As she’d told her mother, she’d brought plenty of date-outfit options from her half-packed home in Sacramento. Good ones. And under normal circumstances, she wasn’t prone to indecision—but these were far from normal circumstances. Whatever she chose to wear for her dinner with Marcus Caster-Rupp later that night, it had to make two simultaneous statements.

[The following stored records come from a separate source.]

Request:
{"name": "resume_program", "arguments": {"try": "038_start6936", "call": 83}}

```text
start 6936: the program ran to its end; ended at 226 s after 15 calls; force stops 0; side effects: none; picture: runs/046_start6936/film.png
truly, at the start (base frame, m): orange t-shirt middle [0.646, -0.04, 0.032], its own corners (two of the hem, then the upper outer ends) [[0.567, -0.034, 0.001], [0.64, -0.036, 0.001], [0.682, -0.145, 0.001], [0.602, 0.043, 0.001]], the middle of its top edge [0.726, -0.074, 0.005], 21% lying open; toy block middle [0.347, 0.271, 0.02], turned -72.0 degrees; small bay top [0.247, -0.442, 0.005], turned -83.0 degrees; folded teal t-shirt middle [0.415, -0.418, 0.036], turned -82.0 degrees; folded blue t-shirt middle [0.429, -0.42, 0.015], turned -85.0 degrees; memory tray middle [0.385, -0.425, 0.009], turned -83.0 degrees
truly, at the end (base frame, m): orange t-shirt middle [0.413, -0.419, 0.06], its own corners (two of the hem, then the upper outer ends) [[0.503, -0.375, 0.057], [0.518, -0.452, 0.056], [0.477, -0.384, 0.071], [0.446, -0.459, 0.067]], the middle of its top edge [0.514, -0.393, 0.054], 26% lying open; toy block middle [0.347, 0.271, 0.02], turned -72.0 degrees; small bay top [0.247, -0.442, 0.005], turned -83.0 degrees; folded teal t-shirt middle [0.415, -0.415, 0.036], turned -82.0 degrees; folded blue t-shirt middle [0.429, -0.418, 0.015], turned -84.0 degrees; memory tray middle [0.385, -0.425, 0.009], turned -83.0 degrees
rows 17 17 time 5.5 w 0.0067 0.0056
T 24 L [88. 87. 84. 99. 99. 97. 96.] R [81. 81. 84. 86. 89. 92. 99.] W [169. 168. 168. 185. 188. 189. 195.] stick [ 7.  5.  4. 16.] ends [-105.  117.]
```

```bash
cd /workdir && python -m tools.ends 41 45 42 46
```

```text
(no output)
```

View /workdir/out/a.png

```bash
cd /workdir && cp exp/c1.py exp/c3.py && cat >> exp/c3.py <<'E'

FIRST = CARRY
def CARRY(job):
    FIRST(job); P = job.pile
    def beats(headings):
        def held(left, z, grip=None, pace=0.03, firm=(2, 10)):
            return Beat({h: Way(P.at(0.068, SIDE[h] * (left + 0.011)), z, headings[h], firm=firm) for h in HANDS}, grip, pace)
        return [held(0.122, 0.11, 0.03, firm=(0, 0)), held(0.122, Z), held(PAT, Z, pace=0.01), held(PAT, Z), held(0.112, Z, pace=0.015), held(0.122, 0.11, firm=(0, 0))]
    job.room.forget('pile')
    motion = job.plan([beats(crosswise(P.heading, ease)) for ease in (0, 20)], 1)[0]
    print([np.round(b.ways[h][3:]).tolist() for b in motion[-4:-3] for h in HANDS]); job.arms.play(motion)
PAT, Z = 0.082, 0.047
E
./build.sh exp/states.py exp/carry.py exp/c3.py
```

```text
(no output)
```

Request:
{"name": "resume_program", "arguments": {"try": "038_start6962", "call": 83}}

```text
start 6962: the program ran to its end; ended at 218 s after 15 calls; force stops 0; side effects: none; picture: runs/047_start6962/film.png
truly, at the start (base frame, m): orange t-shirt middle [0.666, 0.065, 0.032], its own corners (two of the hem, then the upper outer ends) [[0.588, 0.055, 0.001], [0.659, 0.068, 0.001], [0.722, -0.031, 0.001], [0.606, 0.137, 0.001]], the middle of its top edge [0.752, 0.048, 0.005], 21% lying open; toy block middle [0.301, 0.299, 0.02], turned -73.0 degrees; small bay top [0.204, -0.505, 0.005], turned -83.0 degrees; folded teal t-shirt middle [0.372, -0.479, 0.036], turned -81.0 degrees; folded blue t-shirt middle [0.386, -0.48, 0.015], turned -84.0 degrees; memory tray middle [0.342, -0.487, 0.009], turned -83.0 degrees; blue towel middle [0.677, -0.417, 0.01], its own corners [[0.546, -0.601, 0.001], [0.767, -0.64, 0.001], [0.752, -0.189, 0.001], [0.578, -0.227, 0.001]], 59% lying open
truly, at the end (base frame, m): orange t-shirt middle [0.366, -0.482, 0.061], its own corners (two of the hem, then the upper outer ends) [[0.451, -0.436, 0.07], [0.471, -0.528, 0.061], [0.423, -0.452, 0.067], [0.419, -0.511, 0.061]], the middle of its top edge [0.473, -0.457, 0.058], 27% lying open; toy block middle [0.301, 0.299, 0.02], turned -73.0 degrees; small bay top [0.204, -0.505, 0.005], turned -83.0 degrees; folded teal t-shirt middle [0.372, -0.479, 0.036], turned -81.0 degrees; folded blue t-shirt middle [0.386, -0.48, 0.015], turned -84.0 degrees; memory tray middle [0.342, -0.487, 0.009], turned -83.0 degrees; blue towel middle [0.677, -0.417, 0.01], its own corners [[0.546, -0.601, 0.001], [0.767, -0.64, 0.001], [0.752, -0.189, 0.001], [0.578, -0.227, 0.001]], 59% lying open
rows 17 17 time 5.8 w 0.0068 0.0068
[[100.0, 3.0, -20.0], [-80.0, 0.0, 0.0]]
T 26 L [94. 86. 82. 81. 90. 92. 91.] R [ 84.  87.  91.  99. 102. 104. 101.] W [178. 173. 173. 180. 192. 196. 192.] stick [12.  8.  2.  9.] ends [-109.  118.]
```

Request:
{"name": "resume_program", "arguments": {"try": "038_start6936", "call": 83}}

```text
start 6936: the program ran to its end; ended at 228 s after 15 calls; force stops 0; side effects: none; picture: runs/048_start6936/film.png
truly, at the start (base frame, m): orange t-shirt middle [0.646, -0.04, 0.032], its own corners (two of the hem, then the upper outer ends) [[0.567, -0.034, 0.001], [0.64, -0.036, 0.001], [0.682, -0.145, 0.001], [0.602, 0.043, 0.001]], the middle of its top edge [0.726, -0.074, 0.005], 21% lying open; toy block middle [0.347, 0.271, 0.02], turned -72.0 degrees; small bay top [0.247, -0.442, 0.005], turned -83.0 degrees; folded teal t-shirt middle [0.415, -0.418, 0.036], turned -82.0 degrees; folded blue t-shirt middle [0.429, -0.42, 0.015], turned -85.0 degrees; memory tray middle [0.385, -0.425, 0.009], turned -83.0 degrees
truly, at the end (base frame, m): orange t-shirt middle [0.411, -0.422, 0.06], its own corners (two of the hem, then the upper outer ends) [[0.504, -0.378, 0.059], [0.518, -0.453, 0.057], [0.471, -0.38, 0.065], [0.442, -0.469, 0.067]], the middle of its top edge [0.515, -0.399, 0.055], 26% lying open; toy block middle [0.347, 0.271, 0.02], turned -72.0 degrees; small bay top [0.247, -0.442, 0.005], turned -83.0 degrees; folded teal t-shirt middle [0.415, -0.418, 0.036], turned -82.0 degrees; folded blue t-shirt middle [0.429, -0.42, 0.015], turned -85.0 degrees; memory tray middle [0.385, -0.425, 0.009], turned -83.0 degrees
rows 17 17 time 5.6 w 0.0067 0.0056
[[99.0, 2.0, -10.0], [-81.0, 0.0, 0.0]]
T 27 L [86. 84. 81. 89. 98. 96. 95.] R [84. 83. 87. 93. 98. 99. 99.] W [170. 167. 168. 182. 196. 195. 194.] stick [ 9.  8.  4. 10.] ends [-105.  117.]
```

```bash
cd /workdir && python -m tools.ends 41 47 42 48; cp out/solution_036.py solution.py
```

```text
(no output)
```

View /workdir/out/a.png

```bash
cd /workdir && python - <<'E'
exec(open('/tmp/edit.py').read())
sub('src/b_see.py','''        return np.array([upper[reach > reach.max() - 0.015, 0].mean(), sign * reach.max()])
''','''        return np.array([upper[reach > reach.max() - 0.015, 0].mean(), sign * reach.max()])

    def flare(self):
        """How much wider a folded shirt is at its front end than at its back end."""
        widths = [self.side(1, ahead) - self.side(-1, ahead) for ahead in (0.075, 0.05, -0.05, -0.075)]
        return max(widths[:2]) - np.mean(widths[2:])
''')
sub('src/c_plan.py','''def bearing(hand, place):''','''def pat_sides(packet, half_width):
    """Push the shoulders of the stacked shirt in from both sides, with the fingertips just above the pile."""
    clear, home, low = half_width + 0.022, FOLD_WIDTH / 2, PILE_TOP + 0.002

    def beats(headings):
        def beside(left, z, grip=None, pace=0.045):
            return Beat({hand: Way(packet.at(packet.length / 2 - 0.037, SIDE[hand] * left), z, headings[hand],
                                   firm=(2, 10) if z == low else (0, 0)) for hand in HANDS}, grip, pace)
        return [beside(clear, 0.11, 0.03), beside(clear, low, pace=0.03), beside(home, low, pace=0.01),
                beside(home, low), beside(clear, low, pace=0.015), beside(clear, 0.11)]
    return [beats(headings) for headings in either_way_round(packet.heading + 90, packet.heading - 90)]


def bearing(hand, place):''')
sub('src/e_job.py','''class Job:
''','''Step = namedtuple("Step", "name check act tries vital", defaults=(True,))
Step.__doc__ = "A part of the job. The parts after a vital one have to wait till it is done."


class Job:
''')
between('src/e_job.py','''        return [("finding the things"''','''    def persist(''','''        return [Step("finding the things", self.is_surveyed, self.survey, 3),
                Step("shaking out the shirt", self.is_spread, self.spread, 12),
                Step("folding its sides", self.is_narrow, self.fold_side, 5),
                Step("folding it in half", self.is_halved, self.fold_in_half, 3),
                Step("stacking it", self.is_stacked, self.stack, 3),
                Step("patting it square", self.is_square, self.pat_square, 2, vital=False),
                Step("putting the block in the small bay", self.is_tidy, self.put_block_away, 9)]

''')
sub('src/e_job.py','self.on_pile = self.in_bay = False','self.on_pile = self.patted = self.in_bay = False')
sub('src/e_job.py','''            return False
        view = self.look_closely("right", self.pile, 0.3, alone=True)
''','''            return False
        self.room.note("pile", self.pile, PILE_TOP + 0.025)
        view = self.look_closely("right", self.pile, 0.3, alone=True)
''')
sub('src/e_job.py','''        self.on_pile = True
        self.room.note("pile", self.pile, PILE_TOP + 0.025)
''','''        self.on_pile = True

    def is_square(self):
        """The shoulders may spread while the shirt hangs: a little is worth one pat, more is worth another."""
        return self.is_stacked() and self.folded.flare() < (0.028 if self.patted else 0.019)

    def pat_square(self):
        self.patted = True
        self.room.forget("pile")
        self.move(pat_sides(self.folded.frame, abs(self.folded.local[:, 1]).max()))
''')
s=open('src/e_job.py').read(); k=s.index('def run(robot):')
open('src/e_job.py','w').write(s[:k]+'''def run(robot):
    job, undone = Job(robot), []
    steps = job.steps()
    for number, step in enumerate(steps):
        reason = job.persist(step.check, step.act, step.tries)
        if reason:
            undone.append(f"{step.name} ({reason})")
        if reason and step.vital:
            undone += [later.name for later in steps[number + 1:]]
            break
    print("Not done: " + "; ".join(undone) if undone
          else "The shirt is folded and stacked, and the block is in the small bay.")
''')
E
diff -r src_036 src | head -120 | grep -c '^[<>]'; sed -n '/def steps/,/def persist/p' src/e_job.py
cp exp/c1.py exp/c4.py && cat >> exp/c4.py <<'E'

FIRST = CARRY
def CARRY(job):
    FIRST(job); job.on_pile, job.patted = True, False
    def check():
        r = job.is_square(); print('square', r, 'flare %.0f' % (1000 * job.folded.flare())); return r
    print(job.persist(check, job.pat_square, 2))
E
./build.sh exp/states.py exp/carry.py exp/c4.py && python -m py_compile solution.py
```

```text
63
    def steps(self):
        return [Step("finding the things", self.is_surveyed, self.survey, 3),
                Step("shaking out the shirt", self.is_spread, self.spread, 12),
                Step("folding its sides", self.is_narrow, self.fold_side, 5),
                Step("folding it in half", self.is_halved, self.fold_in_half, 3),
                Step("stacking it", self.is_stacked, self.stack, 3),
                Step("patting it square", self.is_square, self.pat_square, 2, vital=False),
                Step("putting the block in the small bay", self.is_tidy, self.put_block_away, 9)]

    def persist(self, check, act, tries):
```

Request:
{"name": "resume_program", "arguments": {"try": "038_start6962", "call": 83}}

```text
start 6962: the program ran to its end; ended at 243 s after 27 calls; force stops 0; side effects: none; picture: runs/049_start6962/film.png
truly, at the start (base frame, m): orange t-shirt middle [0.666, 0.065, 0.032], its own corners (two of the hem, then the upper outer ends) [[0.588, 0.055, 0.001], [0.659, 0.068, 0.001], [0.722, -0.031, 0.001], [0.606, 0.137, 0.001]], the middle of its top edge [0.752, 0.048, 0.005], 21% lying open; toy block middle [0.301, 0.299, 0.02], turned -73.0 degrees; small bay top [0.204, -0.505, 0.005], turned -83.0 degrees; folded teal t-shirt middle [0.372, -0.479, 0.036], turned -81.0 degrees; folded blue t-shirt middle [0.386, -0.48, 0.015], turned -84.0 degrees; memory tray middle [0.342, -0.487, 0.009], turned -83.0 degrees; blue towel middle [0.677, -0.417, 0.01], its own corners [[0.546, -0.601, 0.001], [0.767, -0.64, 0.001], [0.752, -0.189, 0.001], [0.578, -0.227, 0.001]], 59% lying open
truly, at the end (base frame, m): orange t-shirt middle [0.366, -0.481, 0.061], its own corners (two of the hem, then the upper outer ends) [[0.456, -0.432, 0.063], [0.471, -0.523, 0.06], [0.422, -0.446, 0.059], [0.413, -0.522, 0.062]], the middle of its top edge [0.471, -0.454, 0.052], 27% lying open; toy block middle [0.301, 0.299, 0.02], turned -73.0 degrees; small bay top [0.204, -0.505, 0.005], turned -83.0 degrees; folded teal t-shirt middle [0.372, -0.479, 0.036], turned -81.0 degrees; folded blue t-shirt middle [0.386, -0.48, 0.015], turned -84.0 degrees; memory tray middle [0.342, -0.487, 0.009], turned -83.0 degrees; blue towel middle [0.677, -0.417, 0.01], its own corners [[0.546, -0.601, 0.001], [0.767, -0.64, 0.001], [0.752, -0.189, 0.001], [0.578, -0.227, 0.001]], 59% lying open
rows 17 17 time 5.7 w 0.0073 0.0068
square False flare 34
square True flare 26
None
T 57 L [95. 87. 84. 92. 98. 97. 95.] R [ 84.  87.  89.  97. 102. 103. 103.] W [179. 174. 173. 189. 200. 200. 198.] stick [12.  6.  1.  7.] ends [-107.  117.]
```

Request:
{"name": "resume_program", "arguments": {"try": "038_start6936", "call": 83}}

First: I’m confident and sexy, but not trying too hard. Because, yes, he might be vapid and vain, but he was also a famous actor and fucking hot, and she had her pride. Like her mother, she also anticipated more than a few candid shots of the dinner ending up online before she finished her last bite of dessert. She intended to look good in those photos, as well as in the pics she and Marcus would post on their own social media accounts.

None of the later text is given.